Cash donations, rather than food aid, will help strengthen those local markets, said Oxfam’s Morard, and help traders and consumers deal with the normal ebbs and flows of market fluctuations in typically agrarian countries such as Niger.

”It all really depends on the economics of what a country’s capacity is to absorb imported food without seeing a drop in the retail price for local producers,” she said from Dakar, Senegal.

”For example, in 2005 in West Africa, if international governments [like the United States] made cash donations rather than food aid, it would have helped to strengthen normal market linkages and allowed [international NGOs] to work with local traders to build their capacity and ensure they had that access to markets.”

CARE’s Kauck was careful not to consider local food purchases as some sort of magic bullet, however, particularly in countries vulnerable to drought or other natural fluctuations in market availability of agricultural products.

”The key is to have the flexibility to tailor aid to specific circumstances, and right now, that will require a fundamental rethink of the way the U.S. government approaches the problem of hunger,” he said.

But while the U.S. government is the largest player in the delivery of food aid, it is far from being the only body involved that requires a fundamental rethink in its approach to hunger.

The current approach focuses on emergencies -- the famines and food crises that make headlines and inspire star-studded concerts and celebrity pleas to Feed the World. But without attention to the root causes of chronic hunger and poverty, long-term economic analysis of markets and climate and sustained commitments to development that are done in concert with local governments, there will be very little change in the food aid game.

Some governments are taking matters into their own hands -- and moving to dictate how aid can come into their countries.

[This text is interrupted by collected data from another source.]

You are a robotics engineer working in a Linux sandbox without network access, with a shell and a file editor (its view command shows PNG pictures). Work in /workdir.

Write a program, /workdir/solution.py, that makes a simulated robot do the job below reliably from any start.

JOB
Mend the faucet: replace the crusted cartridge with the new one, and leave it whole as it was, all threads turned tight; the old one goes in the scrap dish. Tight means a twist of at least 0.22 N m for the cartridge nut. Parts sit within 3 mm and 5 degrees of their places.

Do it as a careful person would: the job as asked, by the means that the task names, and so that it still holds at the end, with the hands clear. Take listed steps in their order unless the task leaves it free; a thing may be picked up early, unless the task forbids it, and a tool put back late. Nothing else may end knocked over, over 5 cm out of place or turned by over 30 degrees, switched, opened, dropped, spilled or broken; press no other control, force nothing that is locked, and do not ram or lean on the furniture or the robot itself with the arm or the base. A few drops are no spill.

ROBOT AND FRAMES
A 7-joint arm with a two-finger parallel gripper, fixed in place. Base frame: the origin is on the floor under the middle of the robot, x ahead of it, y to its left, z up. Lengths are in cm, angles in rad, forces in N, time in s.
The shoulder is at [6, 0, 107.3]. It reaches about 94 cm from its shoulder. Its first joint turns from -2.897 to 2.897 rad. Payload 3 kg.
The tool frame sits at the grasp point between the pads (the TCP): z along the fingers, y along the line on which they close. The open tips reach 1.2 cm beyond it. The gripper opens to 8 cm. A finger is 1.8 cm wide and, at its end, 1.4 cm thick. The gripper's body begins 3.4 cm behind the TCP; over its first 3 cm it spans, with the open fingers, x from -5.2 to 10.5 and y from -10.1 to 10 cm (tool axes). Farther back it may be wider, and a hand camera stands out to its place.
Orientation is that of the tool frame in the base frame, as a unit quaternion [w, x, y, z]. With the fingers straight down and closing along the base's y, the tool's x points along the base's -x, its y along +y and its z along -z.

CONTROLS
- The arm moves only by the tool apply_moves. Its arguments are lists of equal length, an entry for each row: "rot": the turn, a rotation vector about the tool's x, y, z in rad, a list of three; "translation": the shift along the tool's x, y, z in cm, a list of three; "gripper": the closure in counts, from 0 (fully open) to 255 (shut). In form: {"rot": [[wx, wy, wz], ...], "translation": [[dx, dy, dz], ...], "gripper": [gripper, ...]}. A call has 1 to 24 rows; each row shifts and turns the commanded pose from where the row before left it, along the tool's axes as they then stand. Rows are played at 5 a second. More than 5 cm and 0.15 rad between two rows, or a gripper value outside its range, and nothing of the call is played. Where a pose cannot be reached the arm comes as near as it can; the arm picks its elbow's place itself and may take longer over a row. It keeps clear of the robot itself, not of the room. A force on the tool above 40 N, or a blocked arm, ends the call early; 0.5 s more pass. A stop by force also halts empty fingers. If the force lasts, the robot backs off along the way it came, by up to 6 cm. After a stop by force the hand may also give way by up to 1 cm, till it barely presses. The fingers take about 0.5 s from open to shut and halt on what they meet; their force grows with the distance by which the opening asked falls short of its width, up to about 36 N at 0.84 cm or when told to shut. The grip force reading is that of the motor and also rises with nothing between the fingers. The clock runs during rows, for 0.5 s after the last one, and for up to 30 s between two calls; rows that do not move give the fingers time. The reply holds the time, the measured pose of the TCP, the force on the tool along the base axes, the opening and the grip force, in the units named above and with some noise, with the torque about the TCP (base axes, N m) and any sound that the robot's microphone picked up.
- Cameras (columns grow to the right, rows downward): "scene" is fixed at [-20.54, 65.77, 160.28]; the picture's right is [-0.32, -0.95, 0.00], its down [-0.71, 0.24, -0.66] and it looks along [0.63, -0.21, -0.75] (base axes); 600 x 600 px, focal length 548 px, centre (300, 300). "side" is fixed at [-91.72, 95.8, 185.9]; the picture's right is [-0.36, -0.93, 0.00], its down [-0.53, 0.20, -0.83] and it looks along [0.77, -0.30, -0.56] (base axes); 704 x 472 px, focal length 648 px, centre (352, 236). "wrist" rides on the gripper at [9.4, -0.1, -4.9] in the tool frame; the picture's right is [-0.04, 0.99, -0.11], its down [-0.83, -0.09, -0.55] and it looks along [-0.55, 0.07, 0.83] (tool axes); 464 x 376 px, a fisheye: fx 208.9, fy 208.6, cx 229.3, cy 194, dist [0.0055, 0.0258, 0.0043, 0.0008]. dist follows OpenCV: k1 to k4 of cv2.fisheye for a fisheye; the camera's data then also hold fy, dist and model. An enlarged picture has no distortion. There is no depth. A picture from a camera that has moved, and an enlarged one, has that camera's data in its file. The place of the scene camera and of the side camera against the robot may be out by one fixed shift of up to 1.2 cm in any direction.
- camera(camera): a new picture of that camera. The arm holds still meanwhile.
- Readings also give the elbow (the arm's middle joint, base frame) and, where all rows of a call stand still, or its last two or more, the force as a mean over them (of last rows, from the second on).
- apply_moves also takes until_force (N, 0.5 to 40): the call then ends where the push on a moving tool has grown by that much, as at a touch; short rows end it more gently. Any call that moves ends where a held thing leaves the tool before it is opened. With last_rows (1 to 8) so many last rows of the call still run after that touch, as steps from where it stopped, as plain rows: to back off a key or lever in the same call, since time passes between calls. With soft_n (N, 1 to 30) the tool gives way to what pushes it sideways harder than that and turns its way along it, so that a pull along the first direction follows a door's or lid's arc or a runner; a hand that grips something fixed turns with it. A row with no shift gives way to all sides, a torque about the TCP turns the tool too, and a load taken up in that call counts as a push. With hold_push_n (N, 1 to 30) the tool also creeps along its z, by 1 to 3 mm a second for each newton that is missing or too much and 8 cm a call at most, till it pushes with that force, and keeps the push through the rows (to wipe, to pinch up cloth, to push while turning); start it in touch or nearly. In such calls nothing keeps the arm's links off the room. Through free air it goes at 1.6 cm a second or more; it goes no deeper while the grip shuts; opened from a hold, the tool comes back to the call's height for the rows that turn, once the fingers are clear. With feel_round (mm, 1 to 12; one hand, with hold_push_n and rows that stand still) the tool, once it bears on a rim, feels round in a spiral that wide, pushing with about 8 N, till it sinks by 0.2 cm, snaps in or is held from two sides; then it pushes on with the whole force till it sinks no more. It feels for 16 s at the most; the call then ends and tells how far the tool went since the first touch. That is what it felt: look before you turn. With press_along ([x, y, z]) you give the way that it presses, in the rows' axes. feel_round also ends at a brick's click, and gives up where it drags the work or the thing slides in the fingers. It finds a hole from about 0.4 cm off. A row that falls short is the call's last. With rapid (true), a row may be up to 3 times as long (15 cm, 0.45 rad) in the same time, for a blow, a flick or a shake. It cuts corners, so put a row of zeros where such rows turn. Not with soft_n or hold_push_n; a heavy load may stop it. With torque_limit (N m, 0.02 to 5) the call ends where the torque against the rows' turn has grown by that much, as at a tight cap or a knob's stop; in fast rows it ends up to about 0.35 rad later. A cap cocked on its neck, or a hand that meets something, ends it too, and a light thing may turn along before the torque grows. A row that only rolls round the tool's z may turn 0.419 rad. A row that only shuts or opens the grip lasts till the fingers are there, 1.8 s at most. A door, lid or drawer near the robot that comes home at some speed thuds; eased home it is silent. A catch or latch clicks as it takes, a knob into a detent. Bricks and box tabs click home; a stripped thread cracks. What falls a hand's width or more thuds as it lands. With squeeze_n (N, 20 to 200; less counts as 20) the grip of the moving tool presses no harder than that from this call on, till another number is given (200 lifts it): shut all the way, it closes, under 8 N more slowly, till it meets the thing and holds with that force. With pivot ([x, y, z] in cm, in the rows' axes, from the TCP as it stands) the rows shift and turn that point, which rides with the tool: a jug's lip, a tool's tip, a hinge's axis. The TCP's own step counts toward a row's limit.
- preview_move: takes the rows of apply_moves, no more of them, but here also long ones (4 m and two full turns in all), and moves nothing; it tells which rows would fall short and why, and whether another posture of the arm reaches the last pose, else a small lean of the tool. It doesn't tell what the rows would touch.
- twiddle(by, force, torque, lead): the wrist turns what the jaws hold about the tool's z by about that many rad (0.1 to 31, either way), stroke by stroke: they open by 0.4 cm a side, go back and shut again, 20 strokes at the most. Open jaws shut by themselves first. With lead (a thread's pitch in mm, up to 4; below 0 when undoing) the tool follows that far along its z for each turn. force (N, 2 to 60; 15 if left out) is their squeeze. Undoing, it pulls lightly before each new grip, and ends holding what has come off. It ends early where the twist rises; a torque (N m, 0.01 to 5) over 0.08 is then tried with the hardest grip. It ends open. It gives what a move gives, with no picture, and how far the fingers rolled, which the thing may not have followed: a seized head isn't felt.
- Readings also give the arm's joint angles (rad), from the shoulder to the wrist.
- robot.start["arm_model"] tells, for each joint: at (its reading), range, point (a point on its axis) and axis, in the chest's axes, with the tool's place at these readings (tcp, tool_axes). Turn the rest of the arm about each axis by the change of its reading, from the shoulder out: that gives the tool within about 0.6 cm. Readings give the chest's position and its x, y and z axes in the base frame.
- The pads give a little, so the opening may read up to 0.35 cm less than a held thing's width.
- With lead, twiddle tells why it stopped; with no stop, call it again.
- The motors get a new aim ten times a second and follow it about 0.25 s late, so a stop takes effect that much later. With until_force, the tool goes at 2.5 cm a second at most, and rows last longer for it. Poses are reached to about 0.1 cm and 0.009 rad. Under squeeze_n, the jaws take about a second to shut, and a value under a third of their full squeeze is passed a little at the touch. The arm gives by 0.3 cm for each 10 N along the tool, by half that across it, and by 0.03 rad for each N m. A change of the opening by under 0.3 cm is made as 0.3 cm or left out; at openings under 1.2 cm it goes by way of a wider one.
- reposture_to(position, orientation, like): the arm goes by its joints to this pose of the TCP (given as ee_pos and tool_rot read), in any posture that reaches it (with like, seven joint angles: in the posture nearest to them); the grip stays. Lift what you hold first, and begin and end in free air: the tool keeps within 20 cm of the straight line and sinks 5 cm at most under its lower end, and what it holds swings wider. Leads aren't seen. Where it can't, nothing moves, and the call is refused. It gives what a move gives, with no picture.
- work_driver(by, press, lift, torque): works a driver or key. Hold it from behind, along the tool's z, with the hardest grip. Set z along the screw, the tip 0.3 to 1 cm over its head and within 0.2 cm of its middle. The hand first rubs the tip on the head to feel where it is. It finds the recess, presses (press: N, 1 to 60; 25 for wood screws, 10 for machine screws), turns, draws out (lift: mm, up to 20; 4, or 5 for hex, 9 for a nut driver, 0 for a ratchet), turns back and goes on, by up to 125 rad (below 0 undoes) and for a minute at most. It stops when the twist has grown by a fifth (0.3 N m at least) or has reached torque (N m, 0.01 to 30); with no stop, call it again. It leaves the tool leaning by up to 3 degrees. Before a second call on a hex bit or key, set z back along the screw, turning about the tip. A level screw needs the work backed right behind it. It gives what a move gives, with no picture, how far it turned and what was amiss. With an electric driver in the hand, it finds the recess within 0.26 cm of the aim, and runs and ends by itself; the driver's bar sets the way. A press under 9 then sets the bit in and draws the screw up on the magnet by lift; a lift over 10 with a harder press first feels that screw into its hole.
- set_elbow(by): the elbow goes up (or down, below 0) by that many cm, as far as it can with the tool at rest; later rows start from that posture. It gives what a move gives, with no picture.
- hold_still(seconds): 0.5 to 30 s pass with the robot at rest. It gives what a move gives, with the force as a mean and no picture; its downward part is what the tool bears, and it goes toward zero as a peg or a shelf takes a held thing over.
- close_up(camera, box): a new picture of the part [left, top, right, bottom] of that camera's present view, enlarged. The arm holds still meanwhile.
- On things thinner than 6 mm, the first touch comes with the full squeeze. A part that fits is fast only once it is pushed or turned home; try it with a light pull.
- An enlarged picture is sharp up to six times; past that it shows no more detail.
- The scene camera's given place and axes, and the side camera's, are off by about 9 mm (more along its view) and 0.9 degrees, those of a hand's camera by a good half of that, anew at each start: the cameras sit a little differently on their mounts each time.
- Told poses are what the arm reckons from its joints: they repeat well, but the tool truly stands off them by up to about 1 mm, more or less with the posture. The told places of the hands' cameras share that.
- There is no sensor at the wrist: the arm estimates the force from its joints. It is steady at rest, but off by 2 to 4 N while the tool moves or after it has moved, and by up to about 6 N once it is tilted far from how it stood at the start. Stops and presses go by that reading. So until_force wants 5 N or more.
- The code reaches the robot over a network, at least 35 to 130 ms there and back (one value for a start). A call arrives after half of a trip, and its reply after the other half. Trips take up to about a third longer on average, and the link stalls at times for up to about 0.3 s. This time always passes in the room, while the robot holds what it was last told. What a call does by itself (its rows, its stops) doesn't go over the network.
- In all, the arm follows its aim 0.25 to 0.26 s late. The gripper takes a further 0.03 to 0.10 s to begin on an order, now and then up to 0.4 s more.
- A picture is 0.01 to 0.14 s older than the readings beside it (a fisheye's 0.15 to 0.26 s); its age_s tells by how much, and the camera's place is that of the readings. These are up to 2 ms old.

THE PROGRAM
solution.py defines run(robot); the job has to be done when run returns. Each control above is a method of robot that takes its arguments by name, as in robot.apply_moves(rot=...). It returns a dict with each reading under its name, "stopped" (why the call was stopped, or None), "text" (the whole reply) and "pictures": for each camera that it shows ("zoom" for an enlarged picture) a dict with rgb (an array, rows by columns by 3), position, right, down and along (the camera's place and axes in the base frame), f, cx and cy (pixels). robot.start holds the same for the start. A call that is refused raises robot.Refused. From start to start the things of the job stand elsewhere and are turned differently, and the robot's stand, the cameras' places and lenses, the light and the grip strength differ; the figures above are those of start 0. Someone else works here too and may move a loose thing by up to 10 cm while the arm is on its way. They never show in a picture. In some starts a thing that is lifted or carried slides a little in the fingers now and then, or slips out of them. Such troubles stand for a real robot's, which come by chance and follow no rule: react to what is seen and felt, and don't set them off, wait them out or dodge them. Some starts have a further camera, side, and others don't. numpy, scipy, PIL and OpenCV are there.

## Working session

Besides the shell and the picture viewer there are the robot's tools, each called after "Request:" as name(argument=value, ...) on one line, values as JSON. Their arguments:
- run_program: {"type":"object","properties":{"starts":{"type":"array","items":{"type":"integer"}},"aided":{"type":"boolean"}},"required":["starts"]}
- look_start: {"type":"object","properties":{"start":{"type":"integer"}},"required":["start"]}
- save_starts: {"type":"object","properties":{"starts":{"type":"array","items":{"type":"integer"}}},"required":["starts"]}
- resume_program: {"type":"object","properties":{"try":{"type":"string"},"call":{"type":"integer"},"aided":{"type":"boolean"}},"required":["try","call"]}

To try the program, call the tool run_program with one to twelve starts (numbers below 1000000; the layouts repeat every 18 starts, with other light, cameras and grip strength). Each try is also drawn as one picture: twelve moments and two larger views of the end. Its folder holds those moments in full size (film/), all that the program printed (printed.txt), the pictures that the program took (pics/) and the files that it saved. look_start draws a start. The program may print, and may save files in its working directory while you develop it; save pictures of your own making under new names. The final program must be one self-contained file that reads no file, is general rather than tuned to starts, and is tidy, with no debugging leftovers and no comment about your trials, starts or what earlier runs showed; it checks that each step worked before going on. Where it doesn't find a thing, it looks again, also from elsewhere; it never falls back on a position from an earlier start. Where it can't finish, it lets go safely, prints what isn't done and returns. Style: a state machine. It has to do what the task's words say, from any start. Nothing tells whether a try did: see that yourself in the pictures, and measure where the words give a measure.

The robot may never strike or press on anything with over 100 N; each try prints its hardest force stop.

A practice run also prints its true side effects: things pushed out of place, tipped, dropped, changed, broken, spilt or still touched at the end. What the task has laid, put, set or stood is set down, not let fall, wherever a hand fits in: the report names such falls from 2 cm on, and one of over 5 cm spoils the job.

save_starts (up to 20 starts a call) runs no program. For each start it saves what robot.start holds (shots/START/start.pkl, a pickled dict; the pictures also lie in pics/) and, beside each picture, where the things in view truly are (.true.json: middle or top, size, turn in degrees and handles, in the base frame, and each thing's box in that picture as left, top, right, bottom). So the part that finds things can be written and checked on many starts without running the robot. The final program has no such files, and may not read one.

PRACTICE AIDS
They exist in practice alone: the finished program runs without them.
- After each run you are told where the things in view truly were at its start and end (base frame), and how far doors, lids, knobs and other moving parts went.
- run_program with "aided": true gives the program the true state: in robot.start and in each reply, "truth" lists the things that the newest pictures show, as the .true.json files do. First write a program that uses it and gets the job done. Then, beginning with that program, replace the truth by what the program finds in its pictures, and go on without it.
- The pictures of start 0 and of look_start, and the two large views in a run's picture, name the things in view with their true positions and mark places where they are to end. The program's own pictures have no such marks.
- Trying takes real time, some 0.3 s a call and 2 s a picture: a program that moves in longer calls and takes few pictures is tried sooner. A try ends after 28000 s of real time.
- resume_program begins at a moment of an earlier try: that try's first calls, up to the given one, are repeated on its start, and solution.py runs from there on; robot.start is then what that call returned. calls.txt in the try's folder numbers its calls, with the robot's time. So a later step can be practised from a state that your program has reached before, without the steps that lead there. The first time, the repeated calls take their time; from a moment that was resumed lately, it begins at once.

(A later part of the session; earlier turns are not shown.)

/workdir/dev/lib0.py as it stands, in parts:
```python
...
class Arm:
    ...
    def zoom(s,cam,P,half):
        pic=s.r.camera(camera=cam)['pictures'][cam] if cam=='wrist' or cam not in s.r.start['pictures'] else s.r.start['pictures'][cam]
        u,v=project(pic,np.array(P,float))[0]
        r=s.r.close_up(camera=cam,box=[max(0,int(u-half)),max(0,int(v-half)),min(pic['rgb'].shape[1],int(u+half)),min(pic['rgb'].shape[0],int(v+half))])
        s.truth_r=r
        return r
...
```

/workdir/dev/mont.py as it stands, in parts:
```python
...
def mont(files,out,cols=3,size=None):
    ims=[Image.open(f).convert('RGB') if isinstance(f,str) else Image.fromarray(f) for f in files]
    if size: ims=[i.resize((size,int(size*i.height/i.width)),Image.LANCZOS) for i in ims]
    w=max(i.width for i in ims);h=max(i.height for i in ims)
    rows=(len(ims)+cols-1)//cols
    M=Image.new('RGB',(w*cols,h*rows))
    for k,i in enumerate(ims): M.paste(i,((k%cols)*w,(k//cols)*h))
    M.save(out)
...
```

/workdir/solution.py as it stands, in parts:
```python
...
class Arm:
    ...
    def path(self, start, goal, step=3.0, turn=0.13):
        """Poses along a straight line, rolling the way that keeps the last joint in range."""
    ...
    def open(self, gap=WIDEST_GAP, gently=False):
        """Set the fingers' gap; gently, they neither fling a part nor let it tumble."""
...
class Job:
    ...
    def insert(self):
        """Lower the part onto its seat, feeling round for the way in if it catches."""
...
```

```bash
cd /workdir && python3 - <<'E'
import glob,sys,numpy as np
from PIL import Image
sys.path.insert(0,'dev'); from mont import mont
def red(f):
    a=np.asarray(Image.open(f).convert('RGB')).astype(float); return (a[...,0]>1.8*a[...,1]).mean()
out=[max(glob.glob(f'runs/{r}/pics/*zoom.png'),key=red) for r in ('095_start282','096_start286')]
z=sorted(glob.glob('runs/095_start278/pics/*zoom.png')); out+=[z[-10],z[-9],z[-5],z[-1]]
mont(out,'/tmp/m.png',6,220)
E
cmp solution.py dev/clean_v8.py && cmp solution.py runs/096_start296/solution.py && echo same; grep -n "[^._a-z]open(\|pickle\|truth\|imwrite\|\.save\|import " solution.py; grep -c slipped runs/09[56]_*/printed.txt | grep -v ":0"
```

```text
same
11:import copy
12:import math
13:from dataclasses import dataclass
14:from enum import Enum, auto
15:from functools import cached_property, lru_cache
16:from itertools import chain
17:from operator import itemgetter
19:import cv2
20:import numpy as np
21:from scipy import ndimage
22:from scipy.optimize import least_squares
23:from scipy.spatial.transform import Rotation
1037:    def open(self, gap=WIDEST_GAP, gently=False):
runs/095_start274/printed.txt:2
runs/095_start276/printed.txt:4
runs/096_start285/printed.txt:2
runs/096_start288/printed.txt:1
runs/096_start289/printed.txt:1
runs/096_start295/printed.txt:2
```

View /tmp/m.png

Zambia, for example, faced bilateral pressure from the United States as well as from WFP in 2004 to accept genetically modified food aid and refused.

Niger, too, has stood defiant in the wake of the 2005 food crisis in how food aid is to be administered to its citizens, the world’s poorest according to the U.N. Human Development Index.

The government has made its disapproval of Food-for-Work programs operated by international NGOs known, believing that they undermine the country’s ability to ensure its own food sovereignty in making people dependent on handouts. Rather than food aid, the government wants to ensure that it can subsidize food purchases by consumers and replenish cereal stocks all over the country, not just in the breadbasket south.

Senior members of the administration of President Mamadou Tandja are also currently in talks with U.S. government officials about some three thousand metric tons of U.S. cereals already in Niger that have yet to be distributed -- amid optimistic reports that the country’s own harvests are on track for good yields. Should the U.S. food aid enter the market, it could hinder the recovery of the country’s own agricultural production.

”It is totally legitimate that the government be the first line in dealing with a country’s food needs and we, as international NGOs should be there, building the government’s capacity to do so, coming in only when it is critical,” said a Niger-based aid specialist.

”We should be there to technically inform governments and get out, not to make people dependent on food aid. Because that’s where the real troubles start.”